Saturday, November 14, 2015

Floors by Patrick Carman

Floors has an extra message on the cover - Welcome to the wildest hotel in the world.  This is so true. The Whippet Hotel is crazy, surprising and wild!

The hero of this story, and of the hotel, is Leo, a young boy who lives with his dad at the Whippet Hotel.  Leo's dad is the hotel fix-it-man and right now he and his son are totally run off their feet as everything in the hotel seems to be breaking down.  The Whippet Hotel is the creation of the eccentric and reclusive Merganzer D Whippet but he has disappeared.  He has been gone for one hundred days.

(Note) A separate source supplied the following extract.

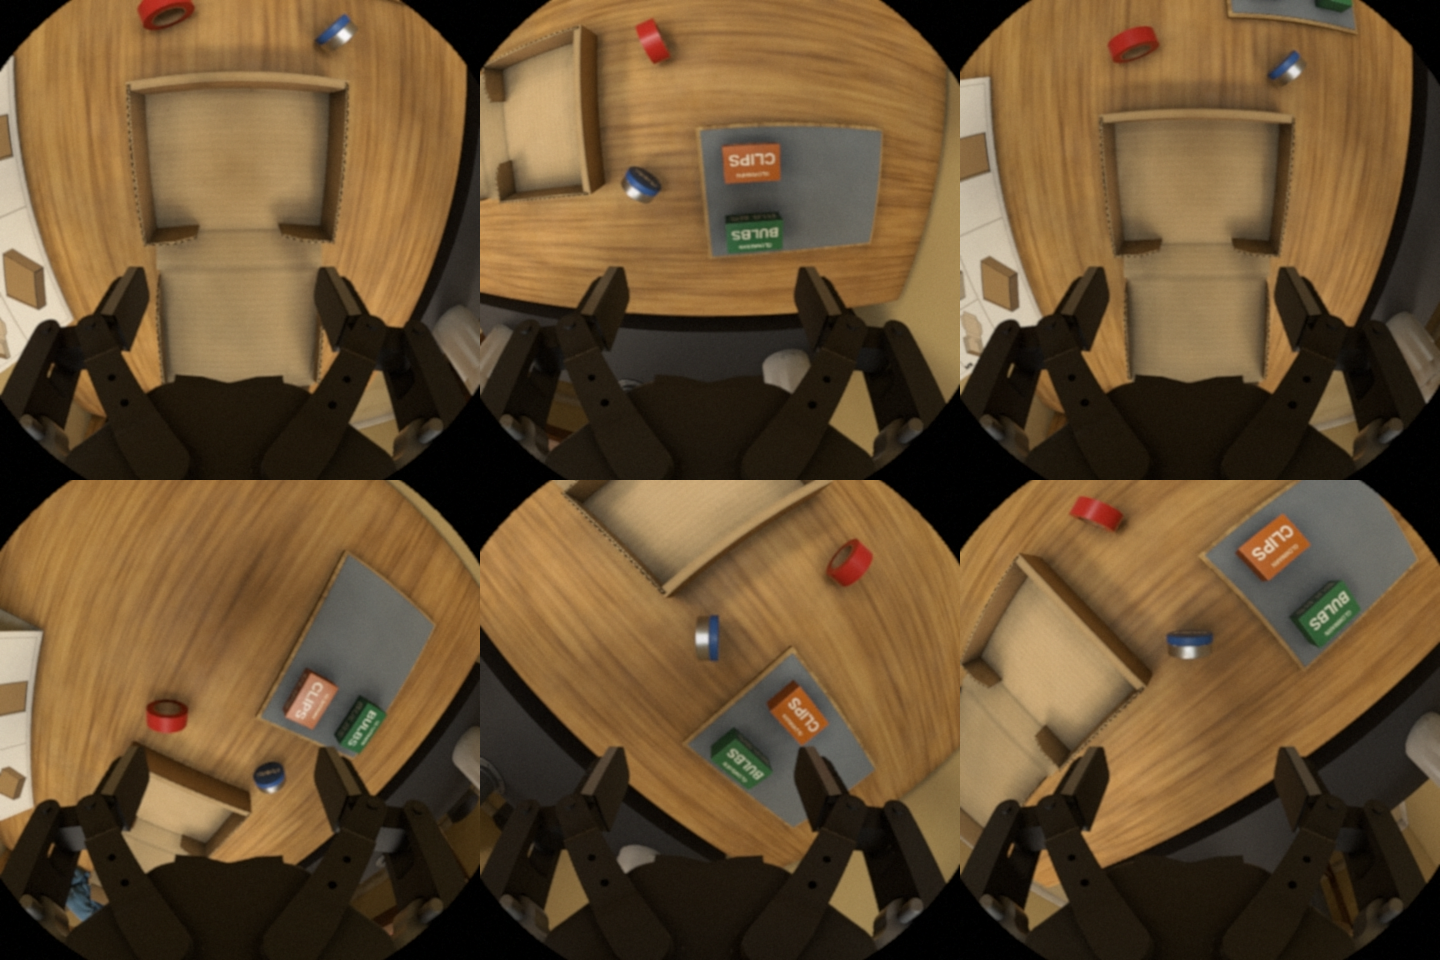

If I list some of the crazy aspects of this hotel it might give you a small insight into the mayhem contained in this intriguing book.

A family of ducks live on the hotel roof.  Each day they need to be brought down to street level in a special duck elevator.

"The duck elevator was a contraption very much like an ordinary elevator, only shorter, narrower, shower and bursting with the aroma of wet feathers."

On the third floor there is a room that is actually designed to be a giant pinball machine.

"The slanted floor was covered with lights and arrows and circled numbers, just like a real pinball machine. At the far end of the room was a hole as big as a tyre, which had a flipper on each side."

On an upper floor where things are even crazier there is the Flying Farm Room.  This room is filled with goats and sheep and even a bull but actually they are holograms.

Interspersed between chapters, where Leo and his friends explore the hotel and follow an intriguing set of clues and instructions, we read about Merganzer Whippet and the plan by someone unknown to acquire this valuable hotel for an especially low price as it seems to be falling into ruin.

You might like to explore the web site for this book which includes videos, picture and an author Q&A.  I have reviewed another book by Patrick Carman - Skeleton Creek.  It seems there might even be a movie of this amazing book one day.  You can read a little more of the plot here.  I have included an alternate cover.  Floors is the first book in a trilogy - we urgently need to add the other two tiles to our library collection.